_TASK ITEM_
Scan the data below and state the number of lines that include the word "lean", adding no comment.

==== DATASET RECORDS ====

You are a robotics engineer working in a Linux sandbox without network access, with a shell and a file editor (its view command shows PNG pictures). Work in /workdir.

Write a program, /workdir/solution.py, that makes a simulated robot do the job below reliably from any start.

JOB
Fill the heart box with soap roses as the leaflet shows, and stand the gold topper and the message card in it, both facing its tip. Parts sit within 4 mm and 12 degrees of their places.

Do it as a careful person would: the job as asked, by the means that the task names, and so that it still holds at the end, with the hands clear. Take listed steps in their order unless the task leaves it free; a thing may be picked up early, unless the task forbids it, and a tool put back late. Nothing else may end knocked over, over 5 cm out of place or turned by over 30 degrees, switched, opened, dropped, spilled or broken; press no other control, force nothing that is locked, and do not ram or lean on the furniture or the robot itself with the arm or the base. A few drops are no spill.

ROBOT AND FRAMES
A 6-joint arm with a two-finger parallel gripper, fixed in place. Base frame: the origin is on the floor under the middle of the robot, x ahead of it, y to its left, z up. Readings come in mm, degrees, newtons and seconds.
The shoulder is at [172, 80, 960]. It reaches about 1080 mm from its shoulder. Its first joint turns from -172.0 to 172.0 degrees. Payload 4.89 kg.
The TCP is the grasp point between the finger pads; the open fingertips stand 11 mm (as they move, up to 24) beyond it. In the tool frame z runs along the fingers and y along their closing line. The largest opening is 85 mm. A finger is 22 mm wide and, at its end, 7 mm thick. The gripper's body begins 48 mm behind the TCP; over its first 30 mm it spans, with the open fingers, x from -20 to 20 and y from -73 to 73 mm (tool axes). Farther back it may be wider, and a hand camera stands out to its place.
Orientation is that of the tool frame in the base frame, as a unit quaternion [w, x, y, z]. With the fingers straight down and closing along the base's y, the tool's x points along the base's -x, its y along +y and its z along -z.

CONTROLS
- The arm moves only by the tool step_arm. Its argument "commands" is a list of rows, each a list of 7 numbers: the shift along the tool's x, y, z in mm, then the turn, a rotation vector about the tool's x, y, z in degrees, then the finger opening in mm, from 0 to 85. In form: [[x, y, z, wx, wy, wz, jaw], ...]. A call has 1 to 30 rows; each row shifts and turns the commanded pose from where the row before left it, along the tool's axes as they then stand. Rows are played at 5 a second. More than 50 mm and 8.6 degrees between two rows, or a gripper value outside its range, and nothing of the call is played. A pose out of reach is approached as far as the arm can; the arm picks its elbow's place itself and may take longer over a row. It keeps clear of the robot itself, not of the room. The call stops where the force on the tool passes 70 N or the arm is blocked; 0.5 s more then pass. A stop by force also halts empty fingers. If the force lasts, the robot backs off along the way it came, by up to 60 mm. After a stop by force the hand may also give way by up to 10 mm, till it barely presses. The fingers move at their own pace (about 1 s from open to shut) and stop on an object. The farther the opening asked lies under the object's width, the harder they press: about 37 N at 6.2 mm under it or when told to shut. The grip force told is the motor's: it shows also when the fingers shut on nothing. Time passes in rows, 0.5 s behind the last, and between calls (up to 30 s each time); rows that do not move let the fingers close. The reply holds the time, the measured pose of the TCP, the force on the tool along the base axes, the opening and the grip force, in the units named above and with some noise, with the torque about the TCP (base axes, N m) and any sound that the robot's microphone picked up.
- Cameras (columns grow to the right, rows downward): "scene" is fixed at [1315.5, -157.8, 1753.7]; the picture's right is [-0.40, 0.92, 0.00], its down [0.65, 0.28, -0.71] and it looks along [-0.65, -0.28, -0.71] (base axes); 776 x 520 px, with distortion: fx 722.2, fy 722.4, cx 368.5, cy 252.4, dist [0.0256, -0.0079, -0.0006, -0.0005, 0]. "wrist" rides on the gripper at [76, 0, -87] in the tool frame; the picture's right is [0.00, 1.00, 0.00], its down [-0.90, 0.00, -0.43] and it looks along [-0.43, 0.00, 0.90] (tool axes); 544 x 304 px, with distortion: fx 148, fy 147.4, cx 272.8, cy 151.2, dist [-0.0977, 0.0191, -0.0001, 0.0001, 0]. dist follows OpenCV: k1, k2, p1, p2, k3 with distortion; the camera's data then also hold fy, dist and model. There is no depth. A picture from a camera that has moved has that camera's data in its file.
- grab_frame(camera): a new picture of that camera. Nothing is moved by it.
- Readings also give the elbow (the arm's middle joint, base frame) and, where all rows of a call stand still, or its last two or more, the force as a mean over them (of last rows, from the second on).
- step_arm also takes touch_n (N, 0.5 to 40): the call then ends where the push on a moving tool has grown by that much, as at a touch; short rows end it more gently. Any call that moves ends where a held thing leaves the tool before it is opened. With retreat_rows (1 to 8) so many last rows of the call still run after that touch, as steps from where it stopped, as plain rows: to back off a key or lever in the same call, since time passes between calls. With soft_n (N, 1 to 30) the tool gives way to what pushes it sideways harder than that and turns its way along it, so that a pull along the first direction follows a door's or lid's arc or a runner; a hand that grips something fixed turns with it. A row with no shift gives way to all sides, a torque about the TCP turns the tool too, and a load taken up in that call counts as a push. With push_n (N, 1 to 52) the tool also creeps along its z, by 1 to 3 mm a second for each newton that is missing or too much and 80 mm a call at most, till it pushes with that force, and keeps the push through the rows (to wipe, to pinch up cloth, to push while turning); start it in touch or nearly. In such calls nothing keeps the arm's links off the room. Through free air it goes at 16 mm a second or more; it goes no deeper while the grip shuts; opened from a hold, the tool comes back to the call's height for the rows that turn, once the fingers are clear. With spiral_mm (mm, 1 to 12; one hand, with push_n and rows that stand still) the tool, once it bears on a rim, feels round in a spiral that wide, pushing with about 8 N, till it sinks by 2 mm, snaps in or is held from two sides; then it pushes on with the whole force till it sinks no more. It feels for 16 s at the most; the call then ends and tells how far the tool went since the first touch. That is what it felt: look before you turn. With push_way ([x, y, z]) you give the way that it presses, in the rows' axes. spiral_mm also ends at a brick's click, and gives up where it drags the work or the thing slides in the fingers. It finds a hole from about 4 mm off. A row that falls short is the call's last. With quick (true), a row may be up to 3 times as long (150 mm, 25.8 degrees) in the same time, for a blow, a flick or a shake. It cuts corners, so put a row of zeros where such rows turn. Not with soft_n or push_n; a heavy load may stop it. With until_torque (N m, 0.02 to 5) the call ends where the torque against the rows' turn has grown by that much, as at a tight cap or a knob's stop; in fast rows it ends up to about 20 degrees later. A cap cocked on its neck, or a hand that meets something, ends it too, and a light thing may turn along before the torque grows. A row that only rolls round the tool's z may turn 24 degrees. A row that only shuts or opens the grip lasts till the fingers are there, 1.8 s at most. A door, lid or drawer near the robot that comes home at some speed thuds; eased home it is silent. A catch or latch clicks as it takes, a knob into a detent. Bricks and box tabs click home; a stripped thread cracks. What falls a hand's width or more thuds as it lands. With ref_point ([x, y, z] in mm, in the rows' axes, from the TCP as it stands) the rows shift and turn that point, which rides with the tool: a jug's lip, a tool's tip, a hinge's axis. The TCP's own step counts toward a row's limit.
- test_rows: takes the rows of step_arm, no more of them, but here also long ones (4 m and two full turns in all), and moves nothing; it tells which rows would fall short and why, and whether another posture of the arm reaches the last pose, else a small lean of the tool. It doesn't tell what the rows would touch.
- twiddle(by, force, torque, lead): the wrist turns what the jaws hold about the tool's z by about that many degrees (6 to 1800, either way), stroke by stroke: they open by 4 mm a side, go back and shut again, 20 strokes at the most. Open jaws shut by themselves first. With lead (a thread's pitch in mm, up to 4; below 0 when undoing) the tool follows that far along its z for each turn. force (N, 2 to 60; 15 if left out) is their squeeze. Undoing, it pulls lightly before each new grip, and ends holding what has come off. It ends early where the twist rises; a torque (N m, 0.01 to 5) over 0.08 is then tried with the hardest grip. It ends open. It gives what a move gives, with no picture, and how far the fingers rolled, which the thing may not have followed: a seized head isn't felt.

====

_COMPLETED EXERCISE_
2